The Sky Car will rely on a proprietary, quadruple-redundant "voting" type of avionics package similar to the type found on the F-16 and Space Shuttle. "One programmer doesn't write the entire package," explains Moller. "If there is a bug in the software, it will end up in one of the four programs, and automatically switch out of that program when the voting takes place." Machine language is used for the avionics program. "It's very robust," says Moller. "It uses a minimal amount of space, and has the least complexity."
The Sky Car has 26 CPUs on board so that if one circuit fails, there's a complete backup system ready to take its place. Designing, developing, and building them has taken much time and money, but Moller knows the cost has been small in comparison to what might happen were they unavailable. "I'm trying to show that this is doable," he cautions. "Another corporation can bring the capital–perhaps with government help–necessary to streamline some of these systems."
A previous concept, which looked like a 1950s-era flying saucer with eight engines nestled in the basic donut shape, had approximately 25,000 lines of software code and dual redundancy. Two independent stability systems triggered back and forth, helping the pilot– Moller–keep the aircraft under control. This was a far cry from an earlier design in which the pilot sat in the center of the craft while a giant ring rotor, supported by air bearings, rotated around the outside. That version had a single flight control system. "If a ten-cent resistor had burned out," recounts Moller, "I would have gone down with it."

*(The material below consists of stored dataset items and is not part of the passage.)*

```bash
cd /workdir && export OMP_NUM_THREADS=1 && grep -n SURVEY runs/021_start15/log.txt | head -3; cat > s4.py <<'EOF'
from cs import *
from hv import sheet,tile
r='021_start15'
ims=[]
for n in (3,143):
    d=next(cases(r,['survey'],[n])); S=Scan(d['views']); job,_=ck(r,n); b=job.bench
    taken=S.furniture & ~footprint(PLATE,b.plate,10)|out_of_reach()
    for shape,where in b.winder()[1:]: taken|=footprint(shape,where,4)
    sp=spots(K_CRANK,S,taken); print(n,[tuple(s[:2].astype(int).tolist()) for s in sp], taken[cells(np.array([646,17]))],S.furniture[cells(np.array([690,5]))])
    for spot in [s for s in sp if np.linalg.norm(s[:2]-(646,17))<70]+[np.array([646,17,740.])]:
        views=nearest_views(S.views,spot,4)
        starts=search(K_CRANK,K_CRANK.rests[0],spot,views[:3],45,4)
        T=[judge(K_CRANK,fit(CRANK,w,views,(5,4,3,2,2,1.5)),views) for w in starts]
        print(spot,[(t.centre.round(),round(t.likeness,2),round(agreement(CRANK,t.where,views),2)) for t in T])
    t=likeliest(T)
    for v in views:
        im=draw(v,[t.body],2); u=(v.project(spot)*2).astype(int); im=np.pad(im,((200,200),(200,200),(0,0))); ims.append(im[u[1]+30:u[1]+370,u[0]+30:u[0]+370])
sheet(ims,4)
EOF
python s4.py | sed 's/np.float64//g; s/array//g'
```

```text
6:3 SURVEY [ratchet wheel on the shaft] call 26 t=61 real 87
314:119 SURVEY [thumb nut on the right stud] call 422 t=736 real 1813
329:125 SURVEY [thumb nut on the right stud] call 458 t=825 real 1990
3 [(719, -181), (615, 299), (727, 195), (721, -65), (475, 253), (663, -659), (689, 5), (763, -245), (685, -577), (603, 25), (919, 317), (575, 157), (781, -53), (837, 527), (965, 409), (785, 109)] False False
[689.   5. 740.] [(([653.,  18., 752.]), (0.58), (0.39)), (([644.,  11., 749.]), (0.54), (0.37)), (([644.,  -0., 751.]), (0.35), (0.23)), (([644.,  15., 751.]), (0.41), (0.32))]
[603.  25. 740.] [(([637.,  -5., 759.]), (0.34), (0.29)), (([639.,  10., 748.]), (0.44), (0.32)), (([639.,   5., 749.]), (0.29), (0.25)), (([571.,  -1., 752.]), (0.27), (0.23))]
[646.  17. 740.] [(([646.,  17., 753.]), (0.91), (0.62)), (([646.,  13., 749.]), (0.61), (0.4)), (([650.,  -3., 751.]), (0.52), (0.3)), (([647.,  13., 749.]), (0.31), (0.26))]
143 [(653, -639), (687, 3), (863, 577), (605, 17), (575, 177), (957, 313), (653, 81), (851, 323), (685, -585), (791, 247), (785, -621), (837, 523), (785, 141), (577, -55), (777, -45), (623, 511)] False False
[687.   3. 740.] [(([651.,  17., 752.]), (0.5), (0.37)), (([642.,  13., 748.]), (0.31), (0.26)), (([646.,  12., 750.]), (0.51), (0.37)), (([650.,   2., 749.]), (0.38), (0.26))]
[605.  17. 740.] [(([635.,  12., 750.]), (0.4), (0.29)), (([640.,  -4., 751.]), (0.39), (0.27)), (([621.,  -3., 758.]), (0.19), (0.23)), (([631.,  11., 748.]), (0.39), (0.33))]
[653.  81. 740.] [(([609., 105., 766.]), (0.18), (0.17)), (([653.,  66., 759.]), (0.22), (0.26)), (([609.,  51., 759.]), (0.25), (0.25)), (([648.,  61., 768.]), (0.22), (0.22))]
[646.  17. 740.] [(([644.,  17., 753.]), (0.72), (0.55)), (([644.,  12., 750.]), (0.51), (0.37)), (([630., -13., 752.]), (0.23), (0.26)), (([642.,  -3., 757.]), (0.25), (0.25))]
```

Though Moller plans to make the first powered flight of the Sky Car about the time you read this, there's still more work to do before he's ready to test Sky Car's estimated 350 mph cruising speed. Expensive full-scale wind tunnel tests that put the vehicle through a complete flight profile are necessary before attempts are made to gain Federal Aviation Administration (FAA) certification of the Sky Car's forward flight characteristics. It's possible the onboard parachutes might come in handy during the testing phase, though Moller thinks they will have a more psychological than actual need once production is reached.
Most important in Moller's estimation is the need for proper infrastructure. The first steps toward that goal are being pursued by NASA's AGATE (Advanced General Aviation Transports Experiment) consortium. AGATE uses GPS satellites, Local Area Augmentation Systems (LAAS) and Wide Area Augmentation Systems (WAAS) to track each aircraft at all times. The next step, currently in the prototype phase, uses this information to define a specific path or "highway" in the sky that allows pilots to fly a given distance apart at the same speed, and in the same direction. "It would be like a train in the sky with an uncoupled series of cars," enthuses Moller, "only there will be no need for a pilot because the passengers will have no discretion to change anything once they're in the air."
Moller sees Sky Car as part of an "air taxi" infrastructure that sends a one-, four-, or six-passenger vehicle to your door, and then drops you at your destination. Because it doesn't need lengthy flight time at low levels and full power, it can depart and land from any residential or commercial area with a stable, 35-foot diameter landing pad, on a roof top or at street level–day or night, rain or shine. If successful, it has the potential to radically change where people live and work, and alter the transportation infrastructure.